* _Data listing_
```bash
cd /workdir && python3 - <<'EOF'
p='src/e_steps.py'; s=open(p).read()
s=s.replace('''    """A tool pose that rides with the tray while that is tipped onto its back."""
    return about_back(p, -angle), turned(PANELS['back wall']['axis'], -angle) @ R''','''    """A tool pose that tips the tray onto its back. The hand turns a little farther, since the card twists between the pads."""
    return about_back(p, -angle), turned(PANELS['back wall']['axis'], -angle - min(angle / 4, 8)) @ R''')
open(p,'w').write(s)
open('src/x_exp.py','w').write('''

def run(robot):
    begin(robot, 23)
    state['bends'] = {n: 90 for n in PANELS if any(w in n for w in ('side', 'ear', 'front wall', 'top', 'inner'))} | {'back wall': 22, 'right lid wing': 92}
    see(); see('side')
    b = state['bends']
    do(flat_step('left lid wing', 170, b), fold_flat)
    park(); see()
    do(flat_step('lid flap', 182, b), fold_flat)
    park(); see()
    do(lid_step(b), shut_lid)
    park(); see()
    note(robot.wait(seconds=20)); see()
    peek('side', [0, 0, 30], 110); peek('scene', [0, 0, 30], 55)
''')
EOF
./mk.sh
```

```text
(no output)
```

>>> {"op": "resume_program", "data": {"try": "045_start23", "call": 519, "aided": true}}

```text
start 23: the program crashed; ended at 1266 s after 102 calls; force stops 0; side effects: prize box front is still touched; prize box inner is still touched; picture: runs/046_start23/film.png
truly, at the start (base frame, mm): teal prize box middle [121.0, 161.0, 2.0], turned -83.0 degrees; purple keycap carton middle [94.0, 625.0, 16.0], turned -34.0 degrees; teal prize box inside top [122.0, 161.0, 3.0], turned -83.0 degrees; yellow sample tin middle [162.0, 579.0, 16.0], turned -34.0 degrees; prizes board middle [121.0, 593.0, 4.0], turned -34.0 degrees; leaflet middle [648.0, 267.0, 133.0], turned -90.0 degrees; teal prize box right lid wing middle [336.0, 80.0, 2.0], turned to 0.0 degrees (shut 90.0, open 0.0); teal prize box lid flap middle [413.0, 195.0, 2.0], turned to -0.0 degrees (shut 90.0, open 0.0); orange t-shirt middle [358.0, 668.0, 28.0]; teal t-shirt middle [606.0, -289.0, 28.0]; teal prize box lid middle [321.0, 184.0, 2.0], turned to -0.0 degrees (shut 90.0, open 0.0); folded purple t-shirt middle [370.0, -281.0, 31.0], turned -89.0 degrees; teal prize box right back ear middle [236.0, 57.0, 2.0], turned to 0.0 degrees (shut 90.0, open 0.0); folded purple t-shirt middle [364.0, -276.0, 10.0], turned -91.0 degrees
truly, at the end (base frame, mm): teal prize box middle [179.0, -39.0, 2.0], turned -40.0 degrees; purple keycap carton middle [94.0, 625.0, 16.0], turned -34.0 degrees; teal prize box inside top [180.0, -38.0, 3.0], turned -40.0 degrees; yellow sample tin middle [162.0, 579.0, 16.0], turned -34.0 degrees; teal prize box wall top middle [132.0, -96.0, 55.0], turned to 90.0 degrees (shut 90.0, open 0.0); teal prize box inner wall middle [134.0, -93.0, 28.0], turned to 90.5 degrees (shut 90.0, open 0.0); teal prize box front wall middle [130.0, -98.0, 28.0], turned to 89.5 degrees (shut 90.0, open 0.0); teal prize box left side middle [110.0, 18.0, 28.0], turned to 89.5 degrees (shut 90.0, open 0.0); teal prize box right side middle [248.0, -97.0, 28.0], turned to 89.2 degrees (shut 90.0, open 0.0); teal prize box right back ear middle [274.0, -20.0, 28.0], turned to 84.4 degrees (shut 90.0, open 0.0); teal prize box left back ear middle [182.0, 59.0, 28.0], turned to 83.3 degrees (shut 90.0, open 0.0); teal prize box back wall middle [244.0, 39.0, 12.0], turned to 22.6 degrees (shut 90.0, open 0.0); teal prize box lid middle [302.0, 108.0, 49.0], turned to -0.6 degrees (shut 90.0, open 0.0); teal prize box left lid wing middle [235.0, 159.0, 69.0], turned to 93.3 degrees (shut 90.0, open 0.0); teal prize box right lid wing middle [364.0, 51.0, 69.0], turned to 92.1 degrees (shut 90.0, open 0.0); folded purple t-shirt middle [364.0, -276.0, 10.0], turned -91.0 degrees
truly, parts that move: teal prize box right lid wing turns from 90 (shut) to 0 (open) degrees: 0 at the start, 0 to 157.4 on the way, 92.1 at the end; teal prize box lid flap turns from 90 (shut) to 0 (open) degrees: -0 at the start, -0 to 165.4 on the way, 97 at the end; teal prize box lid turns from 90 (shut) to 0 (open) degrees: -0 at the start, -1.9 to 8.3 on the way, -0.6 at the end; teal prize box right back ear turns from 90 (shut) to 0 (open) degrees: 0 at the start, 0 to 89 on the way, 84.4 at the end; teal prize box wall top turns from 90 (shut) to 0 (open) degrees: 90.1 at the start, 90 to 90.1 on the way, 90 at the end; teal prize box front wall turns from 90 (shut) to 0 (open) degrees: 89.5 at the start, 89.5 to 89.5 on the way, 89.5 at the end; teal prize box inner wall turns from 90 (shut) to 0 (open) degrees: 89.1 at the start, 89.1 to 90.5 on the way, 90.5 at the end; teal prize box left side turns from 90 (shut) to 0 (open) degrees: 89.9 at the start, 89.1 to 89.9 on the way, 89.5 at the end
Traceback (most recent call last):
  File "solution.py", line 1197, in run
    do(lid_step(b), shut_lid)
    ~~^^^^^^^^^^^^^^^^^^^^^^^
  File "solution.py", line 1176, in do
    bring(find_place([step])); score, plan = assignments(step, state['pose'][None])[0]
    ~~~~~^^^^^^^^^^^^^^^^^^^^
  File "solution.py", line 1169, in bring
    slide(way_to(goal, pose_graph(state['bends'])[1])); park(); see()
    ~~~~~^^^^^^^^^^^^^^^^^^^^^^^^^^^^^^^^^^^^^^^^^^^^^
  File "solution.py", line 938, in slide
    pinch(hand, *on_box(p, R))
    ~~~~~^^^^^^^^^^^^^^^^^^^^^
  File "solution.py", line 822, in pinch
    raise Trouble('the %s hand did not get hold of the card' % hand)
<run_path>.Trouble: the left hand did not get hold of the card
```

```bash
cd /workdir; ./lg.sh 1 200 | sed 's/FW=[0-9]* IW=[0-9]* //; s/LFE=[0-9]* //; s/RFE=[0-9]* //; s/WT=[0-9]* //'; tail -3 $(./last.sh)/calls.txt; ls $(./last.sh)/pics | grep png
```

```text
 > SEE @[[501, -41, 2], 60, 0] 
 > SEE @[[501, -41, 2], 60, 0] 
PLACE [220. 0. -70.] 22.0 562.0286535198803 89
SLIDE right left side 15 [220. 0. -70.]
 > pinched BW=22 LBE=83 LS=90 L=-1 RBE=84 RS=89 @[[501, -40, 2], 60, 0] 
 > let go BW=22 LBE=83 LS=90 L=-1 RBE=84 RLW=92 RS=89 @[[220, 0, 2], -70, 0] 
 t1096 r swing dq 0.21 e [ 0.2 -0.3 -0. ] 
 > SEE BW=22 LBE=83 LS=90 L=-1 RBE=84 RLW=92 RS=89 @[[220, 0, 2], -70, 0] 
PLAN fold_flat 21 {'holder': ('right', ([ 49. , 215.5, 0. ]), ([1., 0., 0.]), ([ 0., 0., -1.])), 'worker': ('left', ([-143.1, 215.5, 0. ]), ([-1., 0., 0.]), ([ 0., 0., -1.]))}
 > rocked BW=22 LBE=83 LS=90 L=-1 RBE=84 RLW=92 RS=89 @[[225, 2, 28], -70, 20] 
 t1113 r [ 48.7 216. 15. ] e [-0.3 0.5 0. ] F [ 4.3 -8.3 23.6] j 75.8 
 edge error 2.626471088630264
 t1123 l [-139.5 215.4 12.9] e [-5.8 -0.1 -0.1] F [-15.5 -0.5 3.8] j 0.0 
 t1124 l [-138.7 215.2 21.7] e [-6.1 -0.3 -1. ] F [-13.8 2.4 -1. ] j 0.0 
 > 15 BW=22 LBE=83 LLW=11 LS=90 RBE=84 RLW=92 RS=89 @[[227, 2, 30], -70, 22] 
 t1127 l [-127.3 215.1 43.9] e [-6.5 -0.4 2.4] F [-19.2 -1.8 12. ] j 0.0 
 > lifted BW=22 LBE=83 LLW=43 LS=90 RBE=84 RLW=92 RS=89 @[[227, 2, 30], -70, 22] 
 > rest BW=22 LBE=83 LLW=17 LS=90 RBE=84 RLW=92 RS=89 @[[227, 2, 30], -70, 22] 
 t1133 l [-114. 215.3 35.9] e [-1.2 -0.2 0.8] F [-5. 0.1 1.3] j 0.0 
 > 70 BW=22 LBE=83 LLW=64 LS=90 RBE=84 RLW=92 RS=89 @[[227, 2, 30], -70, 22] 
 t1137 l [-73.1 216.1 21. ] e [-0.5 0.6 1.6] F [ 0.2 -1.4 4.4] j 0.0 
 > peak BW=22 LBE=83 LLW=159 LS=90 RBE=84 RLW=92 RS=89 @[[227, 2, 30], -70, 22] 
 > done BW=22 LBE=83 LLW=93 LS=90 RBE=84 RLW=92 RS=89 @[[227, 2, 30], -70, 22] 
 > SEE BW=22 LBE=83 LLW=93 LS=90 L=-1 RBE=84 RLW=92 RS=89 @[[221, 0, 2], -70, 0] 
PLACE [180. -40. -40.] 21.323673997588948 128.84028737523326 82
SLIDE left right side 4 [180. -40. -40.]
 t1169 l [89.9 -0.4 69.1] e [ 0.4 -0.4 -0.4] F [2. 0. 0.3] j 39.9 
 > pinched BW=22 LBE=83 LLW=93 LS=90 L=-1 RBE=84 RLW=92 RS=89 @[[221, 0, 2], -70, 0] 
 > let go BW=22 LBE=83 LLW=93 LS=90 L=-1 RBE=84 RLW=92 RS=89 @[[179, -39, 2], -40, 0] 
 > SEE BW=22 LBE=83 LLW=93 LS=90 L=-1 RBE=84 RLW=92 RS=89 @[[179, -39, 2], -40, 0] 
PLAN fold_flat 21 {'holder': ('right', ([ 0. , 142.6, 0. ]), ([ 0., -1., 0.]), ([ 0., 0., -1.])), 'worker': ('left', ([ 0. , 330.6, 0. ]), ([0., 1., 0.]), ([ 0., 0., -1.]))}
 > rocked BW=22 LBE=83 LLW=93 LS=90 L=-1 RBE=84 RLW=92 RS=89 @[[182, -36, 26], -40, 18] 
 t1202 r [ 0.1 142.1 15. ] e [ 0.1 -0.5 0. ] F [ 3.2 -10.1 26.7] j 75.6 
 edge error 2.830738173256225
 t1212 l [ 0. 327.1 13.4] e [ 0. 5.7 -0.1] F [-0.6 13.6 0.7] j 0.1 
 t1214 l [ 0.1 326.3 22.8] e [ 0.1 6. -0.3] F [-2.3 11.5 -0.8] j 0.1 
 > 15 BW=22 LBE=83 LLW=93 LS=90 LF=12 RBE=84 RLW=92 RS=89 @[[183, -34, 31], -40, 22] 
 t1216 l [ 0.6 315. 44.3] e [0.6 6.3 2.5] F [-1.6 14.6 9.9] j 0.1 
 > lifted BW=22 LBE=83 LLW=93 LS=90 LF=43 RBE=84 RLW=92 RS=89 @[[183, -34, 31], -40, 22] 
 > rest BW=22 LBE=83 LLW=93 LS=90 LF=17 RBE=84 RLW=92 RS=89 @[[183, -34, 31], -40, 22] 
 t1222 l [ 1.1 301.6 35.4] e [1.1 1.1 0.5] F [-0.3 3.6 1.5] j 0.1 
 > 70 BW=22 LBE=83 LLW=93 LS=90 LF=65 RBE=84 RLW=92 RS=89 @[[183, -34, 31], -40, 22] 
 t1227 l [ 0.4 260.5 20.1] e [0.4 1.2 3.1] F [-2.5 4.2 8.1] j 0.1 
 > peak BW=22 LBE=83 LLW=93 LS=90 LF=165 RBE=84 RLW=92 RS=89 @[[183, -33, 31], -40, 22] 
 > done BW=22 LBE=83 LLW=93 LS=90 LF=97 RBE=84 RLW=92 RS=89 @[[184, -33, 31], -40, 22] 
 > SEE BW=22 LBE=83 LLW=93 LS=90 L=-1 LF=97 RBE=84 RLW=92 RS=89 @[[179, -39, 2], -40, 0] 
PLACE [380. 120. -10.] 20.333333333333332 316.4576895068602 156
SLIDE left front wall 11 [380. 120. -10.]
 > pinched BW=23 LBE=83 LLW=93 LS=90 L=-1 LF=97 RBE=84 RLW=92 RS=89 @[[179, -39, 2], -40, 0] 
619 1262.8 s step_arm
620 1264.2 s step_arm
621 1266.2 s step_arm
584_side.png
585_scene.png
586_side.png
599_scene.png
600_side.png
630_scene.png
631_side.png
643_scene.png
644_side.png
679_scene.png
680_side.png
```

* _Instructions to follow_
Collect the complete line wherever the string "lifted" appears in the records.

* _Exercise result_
 > lifted BW=22 LBE=83 LLW=43 LS=90 RBE=84 RLW=92 RS=89 @[[227, 2, 30], -70, 22] 
 > lifted BW=22 LBE=83 LLW=93 LS=90 LF=43 RBE=84 RLW=92 RS=89 @[[183, -34, 31], -40, 22] 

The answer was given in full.